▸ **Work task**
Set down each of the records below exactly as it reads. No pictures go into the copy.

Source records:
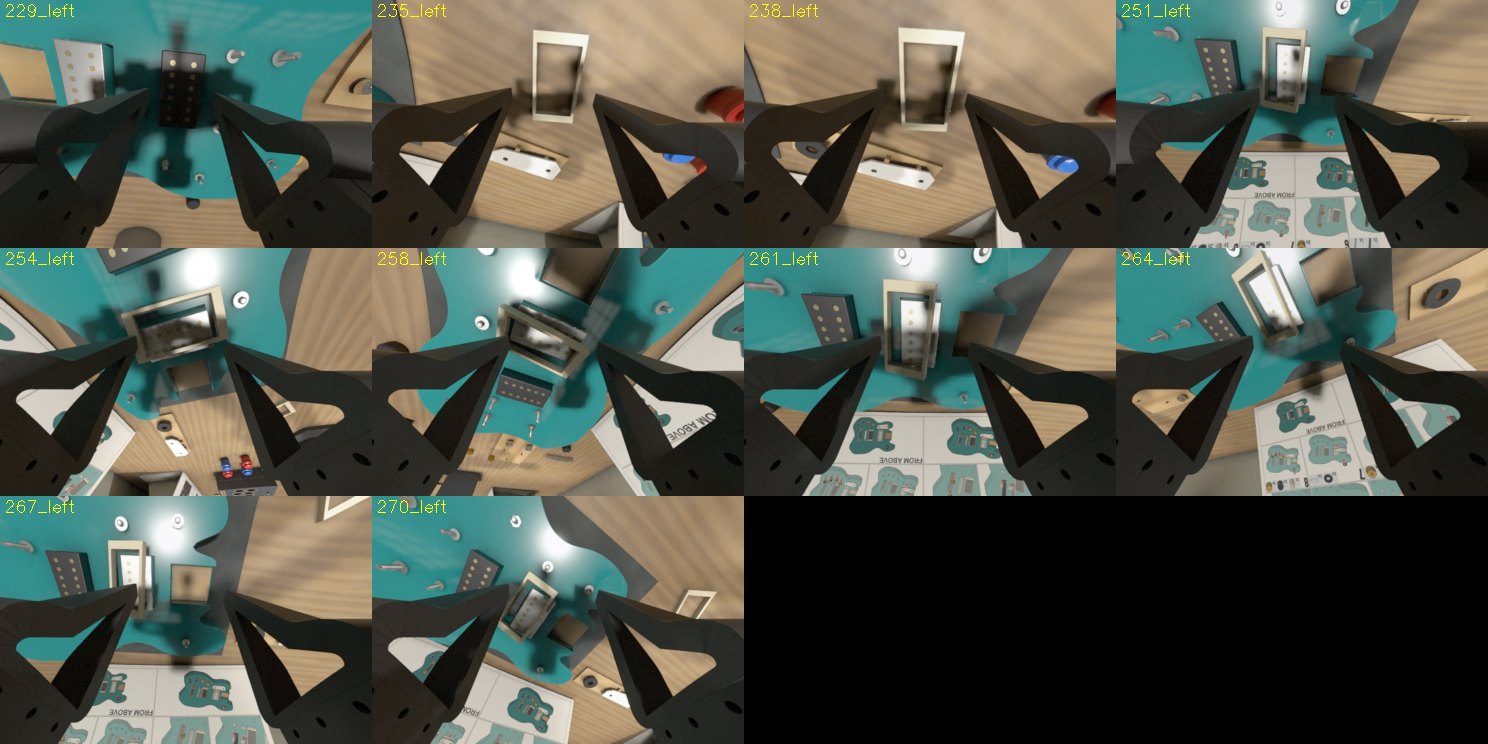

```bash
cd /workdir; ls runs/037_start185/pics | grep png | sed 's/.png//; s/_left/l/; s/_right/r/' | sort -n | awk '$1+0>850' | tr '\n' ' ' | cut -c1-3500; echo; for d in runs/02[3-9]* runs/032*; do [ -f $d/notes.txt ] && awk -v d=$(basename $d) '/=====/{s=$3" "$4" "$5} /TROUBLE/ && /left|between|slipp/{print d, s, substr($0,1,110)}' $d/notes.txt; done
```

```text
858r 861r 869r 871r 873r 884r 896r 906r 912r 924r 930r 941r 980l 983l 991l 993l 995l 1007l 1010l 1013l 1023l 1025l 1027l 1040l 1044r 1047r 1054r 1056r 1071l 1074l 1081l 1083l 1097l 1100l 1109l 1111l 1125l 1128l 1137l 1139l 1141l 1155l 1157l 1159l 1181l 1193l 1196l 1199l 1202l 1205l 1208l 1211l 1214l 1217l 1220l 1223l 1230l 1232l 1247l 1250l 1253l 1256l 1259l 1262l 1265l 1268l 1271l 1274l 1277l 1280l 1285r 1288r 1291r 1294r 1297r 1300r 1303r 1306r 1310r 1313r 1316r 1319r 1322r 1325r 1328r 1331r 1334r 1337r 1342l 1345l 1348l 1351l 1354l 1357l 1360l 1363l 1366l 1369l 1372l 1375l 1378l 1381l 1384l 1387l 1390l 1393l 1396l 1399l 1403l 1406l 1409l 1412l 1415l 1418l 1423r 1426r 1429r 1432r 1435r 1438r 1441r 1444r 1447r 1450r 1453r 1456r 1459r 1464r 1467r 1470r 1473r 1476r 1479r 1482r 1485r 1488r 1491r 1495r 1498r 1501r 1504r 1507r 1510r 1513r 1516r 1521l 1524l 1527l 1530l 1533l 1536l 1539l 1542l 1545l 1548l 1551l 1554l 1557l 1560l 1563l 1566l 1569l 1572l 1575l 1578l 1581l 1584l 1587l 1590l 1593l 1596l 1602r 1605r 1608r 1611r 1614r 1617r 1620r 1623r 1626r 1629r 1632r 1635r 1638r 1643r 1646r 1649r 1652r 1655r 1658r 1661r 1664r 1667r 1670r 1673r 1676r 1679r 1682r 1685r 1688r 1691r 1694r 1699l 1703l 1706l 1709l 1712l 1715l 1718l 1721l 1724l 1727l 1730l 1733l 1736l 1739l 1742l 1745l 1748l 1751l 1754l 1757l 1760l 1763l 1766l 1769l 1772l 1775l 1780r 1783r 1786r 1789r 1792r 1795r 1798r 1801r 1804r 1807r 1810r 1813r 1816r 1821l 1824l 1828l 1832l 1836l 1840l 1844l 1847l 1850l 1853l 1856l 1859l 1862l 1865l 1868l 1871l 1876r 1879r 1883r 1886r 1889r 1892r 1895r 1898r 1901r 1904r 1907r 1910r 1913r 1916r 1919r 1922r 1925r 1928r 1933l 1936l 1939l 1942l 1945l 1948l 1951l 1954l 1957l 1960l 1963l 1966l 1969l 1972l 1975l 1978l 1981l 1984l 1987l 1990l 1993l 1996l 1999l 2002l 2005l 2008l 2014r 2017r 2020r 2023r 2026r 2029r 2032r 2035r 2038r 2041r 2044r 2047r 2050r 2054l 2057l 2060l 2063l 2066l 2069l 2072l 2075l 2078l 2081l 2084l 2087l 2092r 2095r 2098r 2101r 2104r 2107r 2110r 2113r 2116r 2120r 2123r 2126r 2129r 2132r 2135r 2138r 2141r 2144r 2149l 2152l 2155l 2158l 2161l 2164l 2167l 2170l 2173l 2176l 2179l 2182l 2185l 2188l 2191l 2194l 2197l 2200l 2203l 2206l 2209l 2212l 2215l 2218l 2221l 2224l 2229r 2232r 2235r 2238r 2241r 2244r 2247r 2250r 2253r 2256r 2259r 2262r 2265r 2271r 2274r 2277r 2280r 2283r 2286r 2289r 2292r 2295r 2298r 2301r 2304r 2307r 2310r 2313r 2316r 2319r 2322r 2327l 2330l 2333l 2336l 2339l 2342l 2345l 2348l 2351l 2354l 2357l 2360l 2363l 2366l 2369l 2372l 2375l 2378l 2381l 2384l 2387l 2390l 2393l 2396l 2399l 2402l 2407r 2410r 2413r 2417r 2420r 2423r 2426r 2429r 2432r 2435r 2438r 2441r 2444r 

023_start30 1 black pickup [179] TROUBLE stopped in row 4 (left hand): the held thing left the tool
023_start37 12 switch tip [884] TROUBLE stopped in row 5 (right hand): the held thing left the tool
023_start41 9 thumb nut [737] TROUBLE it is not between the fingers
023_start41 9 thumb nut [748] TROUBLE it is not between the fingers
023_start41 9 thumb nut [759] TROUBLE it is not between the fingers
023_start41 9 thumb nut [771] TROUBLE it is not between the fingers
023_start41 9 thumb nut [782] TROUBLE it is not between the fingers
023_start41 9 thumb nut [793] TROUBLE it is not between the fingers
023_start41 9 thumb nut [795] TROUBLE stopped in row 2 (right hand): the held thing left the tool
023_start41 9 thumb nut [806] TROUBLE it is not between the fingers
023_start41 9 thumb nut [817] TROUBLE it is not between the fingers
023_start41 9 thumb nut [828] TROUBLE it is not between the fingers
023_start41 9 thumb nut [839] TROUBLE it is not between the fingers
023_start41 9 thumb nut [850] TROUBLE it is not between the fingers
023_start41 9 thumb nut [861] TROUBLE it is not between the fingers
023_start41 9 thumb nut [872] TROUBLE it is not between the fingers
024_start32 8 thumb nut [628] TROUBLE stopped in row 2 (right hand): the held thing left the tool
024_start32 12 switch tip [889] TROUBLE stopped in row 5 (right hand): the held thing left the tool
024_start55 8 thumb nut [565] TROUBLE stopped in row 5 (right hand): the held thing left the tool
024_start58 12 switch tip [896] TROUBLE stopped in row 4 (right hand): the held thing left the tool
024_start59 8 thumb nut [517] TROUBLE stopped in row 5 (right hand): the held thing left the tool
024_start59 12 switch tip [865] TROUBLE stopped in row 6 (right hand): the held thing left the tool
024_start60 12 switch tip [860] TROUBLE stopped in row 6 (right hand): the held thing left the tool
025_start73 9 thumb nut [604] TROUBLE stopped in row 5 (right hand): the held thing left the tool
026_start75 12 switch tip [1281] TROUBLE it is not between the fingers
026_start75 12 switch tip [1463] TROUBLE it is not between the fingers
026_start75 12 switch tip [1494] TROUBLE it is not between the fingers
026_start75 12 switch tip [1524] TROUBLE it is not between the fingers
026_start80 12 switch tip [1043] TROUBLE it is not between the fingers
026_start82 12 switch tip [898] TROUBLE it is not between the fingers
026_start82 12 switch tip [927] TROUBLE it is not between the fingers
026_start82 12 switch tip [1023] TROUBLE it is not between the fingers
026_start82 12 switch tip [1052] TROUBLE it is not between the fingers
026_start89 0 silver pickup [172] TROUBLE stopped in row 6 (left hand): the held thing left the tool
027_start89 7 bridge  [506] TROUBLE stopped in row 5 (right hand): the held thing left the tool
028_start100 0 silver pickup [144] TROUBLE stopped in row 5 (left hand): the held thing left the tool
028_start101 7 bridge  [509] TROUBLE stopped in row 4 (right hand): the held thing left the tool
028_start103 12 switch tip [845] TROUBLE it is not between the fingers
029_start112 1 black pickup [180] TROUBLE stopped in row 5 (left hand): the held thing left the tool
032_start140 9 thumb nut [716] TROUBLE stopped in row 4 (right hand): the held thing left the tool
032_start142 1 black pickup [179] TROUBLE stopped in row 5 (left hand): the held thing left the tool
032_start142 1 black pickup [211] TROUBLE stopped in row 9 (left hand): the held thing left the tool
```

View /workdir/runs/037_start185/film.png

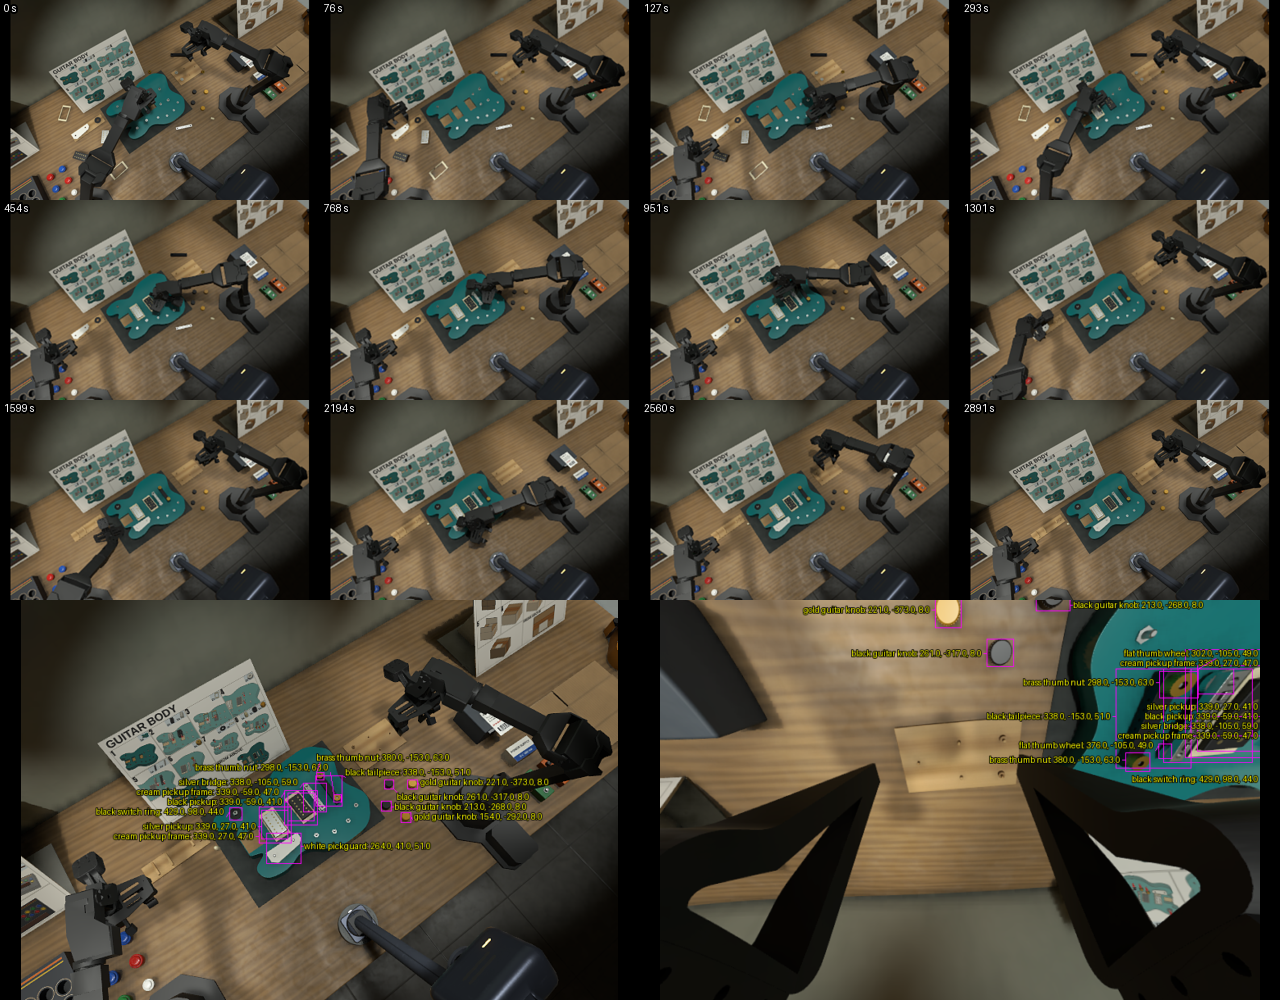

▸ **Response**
```bash
cd /workdir; ls runs/037_start185/pics | grep png | sed 's/.png//; s/_left/l/; s/_right/r/' | sort -n | awk '$1+0>850' | tr '\n' ' ' | cut -c1-3500; echo; for d in runs/02[3-9]* runs/032*; do [ -f $d/notes.txt ] && awk -v d=$(basename $d) '/=====/{s=$3" "$4" "$5} /TROUBLE/ && /left|between|slipp/{print d, s, substr($0,1,110)}' $d/notes.txt; done
```

```text
858r 861r 869r 871r 873r 884r 896r 906r 912r 924r 930r 941r 980l 983l 991l 993l 995l 1007l 1010l 1013l 1023l 1025l 1027l 1040l 1044r 1047r 1054r 1056r 1071l 1074l 1081l 1083l 1097l 1100l 1109l 1111l 1125l 1128l 1137l 1139l 1141l 1155l 1157l 1159l 1181l 1193l 1196l 1199l 1202l 1205l 1208l 1211l 1214l 1217l 1220l 1223l 1230l 1232l 1247l 1250l 1253l 1256l 1259l 1262l 1265l 1268l 1271l 1274l 1277l 1280l 1285r 1288r 1291r 1294r 1297r 1300r 1303r 1306r 1310r 1313r 1316r 1319r 1322r 1325r 1328r 1331r 1334r 1337r 1342l 1345l 1348l 1351l 1354l 1357l 1360l 1363l 1366l 1369l 1372l 1375l 1378l 1381l 1384l 1387l 1390l 1393l 1396l 1399l 1403l 1406l 1409l 1412l 1415l 1418l 1423r 1426r 1429r 1432r 1435r 1438r 1441r 1444r 1447r 1450r 1453r 1456r 1459r 1464r 1467r 1470r 1473r 1476r 1479r 1482r 1485r 1488r 1491r 1495r 1498r 1501r 1504r 1507r 1510r 1513r 1516r 1521l 1524l 1527l 1530l 1533l 1536l 1539l 1542l 1545l 1548l 1551l 1554l 1557l 1560l 1563l 1566l 1569l 1572l 1575l 1578l 1581l 1584l 1587l 1590l 1593l 1596l 1602r 1605r 1608r 1611r 1614r 1617r 1620r 1623r 1626r 1629r 1632r 1635r 1638r 1643r 1646r 1649r 1652r 1655r 1658r 1661r 1664r 1667r 1670r 1673r 1676r 1679r 1682r 1685r 1688r 1691r 1694r 1699l 1703l 1706l 1709l 1712l 1715l 1718l 1721l 1724l 1727l 1730l 1733l 1736l 1739l 1742l 1745l 1748l 1751l 1754l 1757l 1760l 1763l 1766l 1769l 1772l 1775l 1780r 1783r 1786r 1789r 1792r 1795r 1798r 1801r 1804r 1807r 1810r 1813r 1816r 1821l 1824l 1828l 1832l 1836l 1840l 1844l 1847l 1850l 1853l 1856l 1859l 1862l 1865l 1868l 1871l 1876r 1879r 1883r 1886r 1889r 1892r 1895r 1898r 1901r 1904r 1907r 1910r 1913r 1916r 1919r 1922r 1925r 1928r 1933l 1936l 1939l 1942l 1945l 1948l 1951l 1954l 1957l 1960l 1963l 1966l 1969l 1972l 1975l 1978l 1981l 1984l 1987l 1990l 1993l 1996l 1999l 2002l 2005l 2008l 2014r 2017r 2020r 2023r 2026r 2029r 2032r 2035r 2038r 2041r 2044r 2047r 2050r 2054l 2057l 2060l 2063l 2066l 2069l 2072l 2075l 2078l 2081l 2084l 2087l 2092r 2095r 2098r 2101r 2104r 2107r 2110r 2113r 2116r 2120r 2123r 2126r 2129r 2132r 2135r 2138r 2141r 2144r 2149l 2152l 2155l 2158l 2161l 2164l 2167l 2170l 2173l 2176l 2179l 2182l 2185l 2188l 2191l 2194l 2197l 2200l 2203l 2206l 2209l 2212l 2215l 2218l 2221l 2224l 2229r 2232r 2235r 2238r 2241r 2244r 2247r 2250r 2253r 2256r 2259r 2262r 2265r 2271r 2274r 2277r 2280r 2283r 2286r 2289r 2292r 2295r 2298r 2301r 2304r 2307r 2310r 2313r 2316r 2319r 2322r 2327l 2330l 2333l 2336l 2339l 2342l 2345l 2348l 2351l 2354l 2357l 2360l 2363l 2366l 2369l 2372l 2375l 2378l 2381l 2384l 2387l 2390l 2393l 2396l 2399l 2402l 2407r 2410r 2413r 2417r 2420r 2423r 2426r 2429r 2432r 2435r 2438r 2441r 2444r 

023_start30 1 black pickup [179] TROUBLE stopped in row 4 (left hand): the held thing left the tool
023_start37 12 switch tip [884] TROUBLE stopped in row 5 (right hand): the held thing left the tool
023_start41 9 thumb nut [737] TROUBLE it is not between the fingers
023_start41 9 thumb nut [748] TROUBLE it is not between the fingers
023_start41 9 thumb nut [759] TROUBLE it is not between the fingers
023_start41 9 thumb nut [771] TROUBLE it is not between the fingers
023_start41 9 thumb nut [782] TROUBLE it is not between the fingers
023_start41 9 thumb nut [793] TROUBLE it is not between the fingers
023_start41 9 thumb nut [795] TROUBLE stopped in row 2 (right hand): the held thing left the tool
023_start41 9 thumb nut [806] TROUBLE it is not between the fingers
023_start41 9 thumb nut [817] TROUBLE it is not between the fingers
023_start41 9 thumb nut [828] TROUBLE it is not between the fingers
023_start41 9 thumb nut [839] TROUBLE it is not between the fingers
023_start41 9 thumb nut [850] TROUBLE it is not between the fingers
023_start41 9 thumb nut [861] TROUBLE it is not between the fingers
023_start41 9 thumb nut [872] TROUBLE it is not between the fingers
024_start32 8 thumb nut [628] TROUBLE stopped in row 2 (right hand): the held thing left the tool
024_start32 12 switch tip [889] TROUBLE stopped in row 5 (right hand): the held thing left the tool
024_start55 8 thumb nut [565] TROUBLE stopped in row 5 (right hand): the held thing left the tool
024_start58 12 switch tip [896] TROUBLE stopped in row 4 (right hand): the held thing left the tool
024_start59 8 thumb nut [517] TROUBLE stopped in row 5 (right hand): the held thing left the tool
024_start59 12 switch tip [865] TROUBLE stopped in row 6 (right hand): the held thing left the tool
024_start60 12 switch tip [860] TROUBLE stopped in row 6 (right hand): the held thing left the tool
025_start73 9 thumb nut [604] TROUBLE stopped in row 5 (right hand): the held thing left the tool
026_start75 12 switch tip [1281] TROUBLE it is not between the fingers
026_start75 12 switch tip [1463] TROUBLE it is not between the fingers
026_start75 12 switch tip [1494] TROUBLE it is not between the fingers
026_start75 12 switch tip [1524] TROUBLE it is not between the fingers
026_start80 12 switch tip [1043] TROUBLE it is not between the fingers
026_start82 12 switch tip [898] TROUBLE it is not between the fingers
026_start82 12 switch tip [927] TROUBLE it is not between the fingers
026_start82 12 switch tip [1023] TROUBLE it is not between the fingers
026_start82 12 switch tip [1052] TROUBLE it is not between the fingers
026_start89 0 silver pickup [172] TROUBLE stopped in row 6 (left hand): the held thing left the tool
027_start89 7 bridge  [506] TROUBLE stopped in row 5 (right hand): the held thing left the tool
028_start100 0 silver pickup [144] TROUBLE stopped in row 5 (left hand): the held thing left the tool
028_start101 7 bridge  [509] TROUBLE stopped in row 4 (right hand): the held thing left the tool
028_start103 12 switch tip [845] TROUBLE it is not between the fingers
029_start112 1 black pickup [180] TROUBLE stopped in row 5 (left hand): the held thing left the tool
032_start140 9 thumb nut [716] TROUBLE stopped in row 4 (right hand): the held thing left the tool
032_start142 1 black pickup [179] TROUBLE stopped in row 5 (left hand): the held thing left the tool
032_start142 1 black pickup [211] TROUBLE stopped in row 9 (left hand): the held thing left the tool
```

View /workdir/runs/037_start185/film.png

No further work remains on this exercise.